Nat Decker (they/them) is a Chicago-born Los Angeles-based artist situating their work within queer disability arts as an inherently political practice. From a desire for catharsis and connection, they express the intimacies of lived experience as provocation toward collective care and liberation. Operatively creating between digital and material mediums, they identify the computer as an assistive tool affording a more accessible practice unencumbered by the physicality of traditional studio techniques. Often from bed, they use digital 3D software to trace serpentine connections between the body and technology, reimagining fantastical mobility devices as cultural celebration and agitation of conventional desirability politics.
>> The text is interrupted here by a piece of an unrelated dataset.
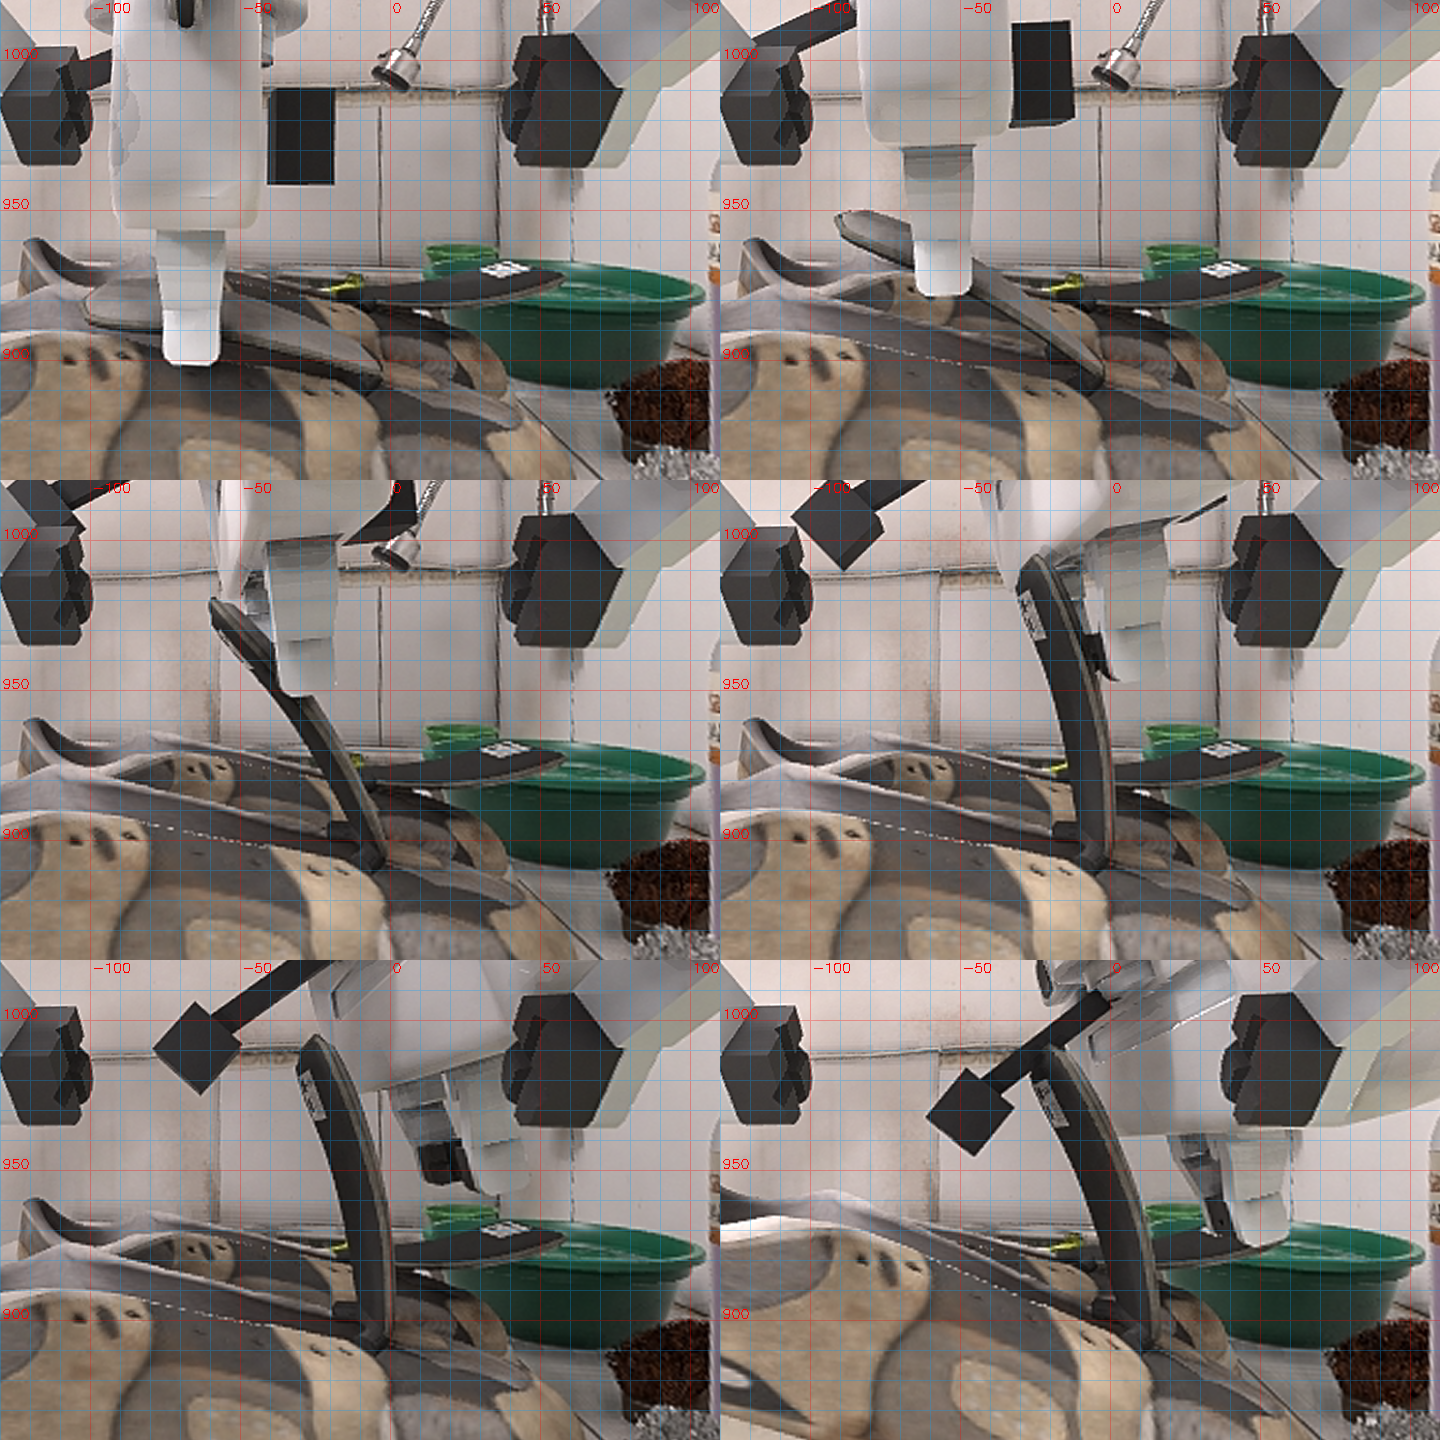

Having grown up surrounded by home-spun makers and all-around crafty folk, Monique Francis finds tinkering in the realm of creativity is her default setting and where she feels most comfortable. In recent years, the profoundly healing qualities of time spent in quiet contemplation with creativity have brought visual art to the forefront in an ever-expanding outer articulation of her inner world. A self-taught artist, Monique’s process is intuitive and her work has a naive quality. Her expression often finds form through fibre arts, mixed media collage, monotype printing, and website design. She shares her passion for creativity by hosting art hives and curating a free little art gallery. Monique has spent decades in devotion to various contemplative arts and is an experienced retreat and workshop facilitator, and a retired counsellor and somatic therapist. She finds creativity life-affirming and believes everyone is creative in their own ways.

Harmeet is a fat, trans, Disabled, Sikh-Panjabi multidisciplinary artist based in Tkaronto and their focus is illustration, collage, and textile arts. They use a Disability Justice framework in their art, by creating visuals that sensorily activate feelings of slowness and pleasure. Harmeet is currently a MA student in the Critical Disability Studies program at York University, where their research further explores the themes of their arts practice: ritual, intergenerational crip archives, Panjabi survivorhood, aunty aesthetics, and fat temporality.